Adilo sonunda onu Kuzey girişinin yakınında görmeyi başardı.
“B-bekle!”
Adilo peşinden koşarken bağırdı.
“……Benimle bir işin mi var?”
“Sana bir şey sormak istiyorum.”
Genç adam cevap verdiğinde Adilo aceleyle konuştu.
“Bana Kerza’nın masasında ne yaptığını söyleyebilir misin?”
Genç adam hemen cevap vermedi. Ama Adilo kaşlarını çatmasından cevabı tahmin edebiliyordu.
“Anlatmak istemiyorum.”
Adil’in tahmini doğruydu. Genç adam tekrar arkasını döndü ve uzaklaştı. Genç adamın siluetine bakan Adilo şöyle düşündü.
“Bunun olacağını biliyordum.
Bu çok açık bir sonuçtu. Kim neyi anlatacaktı?
Şimdi geri dönerse, isteği yerine getirmediği, çok kolay pes ettiği ve yeteneksiz olduğu için azar işitecekti.
“Onu takip edelim.
Adilo genç adamı uzaktan takip etmeye başladı. Vazgeçebilirdi ama belki de ilginç bir şeyler keşfedebilirdi.
“Ama şimdi ben de gerçekten merak ediyorum.

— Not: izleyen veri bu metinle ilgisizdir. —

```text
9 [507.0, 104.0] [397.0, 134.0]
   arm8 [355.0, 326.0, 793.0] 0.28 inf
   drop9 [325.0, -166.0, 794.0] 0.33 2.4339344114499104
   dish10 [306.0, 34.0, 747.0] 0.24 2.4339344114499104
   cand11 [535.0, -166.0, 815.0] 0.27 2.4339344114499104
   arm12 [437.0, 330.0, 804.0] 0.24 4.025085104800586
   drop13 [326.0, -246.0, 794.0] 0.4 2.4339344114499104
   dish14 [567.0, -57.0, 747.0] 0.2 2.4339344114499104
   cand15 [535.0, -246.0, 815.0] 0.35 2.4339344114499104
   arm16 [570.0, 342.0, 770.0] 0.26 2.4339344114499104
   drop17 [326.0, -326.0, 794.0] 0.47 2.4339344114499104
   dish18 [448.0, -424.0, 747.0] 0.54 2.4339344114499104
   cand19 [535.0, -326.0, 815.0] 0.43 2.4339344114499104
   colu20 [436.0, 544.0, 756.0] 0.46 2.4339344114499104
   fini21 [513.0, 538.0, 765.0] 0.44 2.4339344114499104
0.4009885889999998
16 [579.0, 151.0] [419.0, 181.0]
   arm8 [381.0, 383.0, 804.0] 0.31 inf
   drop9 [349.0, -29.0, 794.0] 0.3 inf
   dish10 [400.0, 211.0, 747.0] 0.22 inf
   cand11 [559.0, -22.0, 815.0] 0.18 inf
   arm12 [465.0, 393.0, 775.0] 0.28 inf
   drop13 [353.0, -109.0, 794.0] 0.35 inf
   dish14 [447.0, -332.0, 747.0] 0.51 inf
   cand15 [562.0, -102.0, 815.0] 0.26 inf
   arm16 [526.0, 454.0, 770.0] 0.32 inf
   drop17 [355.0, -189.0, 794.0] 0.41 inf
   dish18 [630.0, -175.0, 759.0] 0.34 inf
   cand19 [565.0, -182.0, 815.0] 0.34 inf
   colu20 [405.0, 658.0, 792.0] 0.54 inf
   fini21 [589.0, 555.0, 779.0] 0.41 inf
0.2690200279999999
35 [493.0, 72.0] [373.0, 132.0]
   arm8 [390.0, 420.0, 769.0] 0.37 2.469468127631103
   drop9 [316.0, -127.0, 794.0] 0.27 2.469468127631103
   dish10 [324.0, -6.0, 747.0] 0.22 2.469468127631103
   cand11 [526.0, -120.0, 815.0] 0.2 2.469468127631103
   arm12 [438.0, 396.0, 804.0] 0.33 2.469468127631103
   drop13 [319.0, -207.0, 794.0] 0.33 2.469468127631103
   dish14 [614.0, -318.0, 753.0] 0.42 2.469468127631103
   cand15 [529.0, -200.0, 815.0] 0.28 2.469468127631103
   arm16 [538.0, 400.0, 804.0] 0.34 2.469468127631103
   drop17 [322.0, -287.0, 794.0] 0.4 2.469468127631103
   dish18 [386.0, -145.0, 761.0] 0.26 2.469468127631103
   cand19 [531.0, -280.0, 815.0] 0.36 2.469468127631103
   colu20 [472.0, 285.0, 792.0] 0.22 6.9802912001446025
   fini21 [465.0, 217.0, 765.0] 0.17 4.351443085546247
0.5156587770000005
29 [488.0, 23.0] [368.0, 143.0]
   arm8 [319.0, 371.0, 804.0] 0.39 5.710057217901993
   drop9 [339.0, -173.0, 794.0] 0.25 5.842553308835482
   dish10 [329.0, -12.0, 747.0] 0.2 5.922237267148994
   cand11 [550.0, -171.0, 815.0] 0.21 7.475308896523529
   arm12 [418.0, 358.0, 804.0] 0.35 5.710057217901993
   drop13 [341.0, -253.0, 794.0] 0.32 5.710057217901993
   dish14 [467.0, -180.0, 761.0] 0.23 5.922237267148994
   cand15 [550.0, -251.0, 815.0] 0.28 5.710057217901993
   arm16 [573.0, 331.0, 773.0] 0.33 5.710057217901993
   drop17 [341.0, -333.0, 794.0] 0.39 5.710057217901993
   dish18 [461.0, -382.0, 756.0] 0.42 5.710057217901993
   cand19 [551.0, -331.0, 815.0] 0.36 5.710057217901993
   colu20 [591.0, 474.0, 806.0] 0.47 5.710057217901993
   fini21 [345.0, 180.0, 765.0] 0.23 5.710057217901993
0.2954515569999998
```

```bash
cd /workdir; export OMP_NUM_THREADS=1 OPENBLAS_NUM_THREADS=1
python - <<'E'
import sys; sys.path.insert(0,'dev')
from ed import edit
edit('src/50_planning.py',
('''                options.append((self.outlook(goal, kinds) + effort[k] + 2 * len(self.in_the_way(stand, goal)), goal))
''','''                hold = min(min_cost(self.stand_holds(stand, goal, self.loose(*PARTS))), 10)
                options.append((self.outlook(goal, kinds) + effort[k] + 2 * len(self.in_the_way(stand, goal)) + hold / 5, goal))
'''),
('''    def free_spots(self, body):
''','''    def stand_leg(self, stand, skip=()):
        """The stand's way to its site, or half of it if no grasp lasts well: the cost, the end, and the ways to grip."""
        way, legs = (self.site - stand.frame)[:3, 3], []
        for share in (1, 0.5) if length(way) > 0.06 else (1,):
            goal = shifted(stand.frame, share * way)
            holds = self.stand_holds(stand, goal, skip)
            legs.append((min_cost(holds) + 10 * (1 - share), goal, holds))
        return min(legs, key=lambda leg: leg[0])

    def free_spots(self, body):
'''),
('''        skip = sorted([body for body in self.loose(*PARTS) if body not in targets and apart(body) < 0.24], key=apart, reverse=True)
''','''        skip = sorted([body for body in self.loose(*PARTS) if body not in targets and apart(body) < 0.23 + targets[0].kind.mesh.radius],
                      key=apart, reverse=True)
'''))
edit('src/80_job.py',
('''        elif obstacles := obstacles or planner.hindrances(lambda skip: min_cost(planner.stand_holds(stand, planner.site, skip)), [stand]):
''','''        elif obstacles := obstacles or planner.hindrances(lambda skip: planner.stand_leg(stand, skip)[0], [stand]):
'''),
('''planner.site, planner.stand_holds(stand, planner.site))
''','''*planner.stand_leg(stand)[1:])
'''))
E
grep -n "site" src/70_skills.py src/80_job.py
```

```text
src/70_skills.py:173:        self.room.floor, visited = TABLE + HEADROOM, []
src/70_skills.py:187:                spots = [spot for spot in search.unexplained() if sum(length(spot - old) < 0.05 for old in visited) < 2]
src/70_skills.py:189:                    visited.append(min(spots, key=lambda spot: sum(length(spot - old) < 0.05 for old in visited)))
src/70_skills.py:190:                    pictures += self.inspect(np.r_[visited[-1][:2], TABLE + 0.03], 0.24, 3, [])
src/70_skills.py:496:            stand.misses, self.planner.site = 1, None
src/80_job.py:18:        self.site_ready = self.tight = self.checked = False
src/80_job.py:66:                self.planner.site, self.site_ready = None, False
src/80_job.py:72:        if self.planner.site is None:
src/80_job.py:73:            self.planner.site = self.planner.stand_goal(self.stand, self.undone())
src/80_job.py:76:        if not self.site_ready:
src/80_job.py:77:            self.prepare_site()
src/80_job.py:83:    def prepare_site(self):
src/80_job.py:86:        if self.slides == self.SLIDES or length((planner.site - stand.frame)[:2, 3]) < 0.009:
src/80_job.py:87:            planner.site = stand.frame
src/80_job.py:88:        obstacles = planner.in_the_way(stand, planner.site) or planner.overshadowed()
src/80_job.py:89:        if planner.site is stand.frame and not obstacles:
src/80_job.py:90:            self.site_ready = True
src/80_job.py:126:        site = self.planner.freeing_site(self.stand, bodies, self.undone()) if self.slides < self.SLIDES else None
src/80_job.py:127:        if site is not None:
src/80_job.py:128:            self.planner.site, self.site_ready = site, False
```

Adilo genç adamı takip ederken düşündü.
‘Ne hakkında konuştular? Bu zarf da ne?
Daha önce Kerza ile konuşan bir kullanıcı vardı. Şimdi bir Midranker olarak bayrağını dalgalandırıyordu.
‘Onu öldürmeli miyim? Zarfı düşürebilir.
Aklından türlü türlü düşünceler geçiyordu.
* * *
Soo Hyuk kütüphaneye ulaştığında gülümsedi. Sonunda her şeyi halletmişti. Herhangi bir görev ya da başka bir şey yapmasına gerek kalmamıştı. Artık sadece kitap okumanın mutluluğu kalmıştı.
‘Neden peşimden geldiğini anlıyorum……’
Elbette aklında hâlâ bir şey vardı. Spire’da peşinden gelen adamdı bu.
‘Evet, umurumda değil. Zaten vazgeçmiş gibi görünüyordu.
Soo Hyuk bu düşünceden kurtulup kütüphane girişine yaklaştı.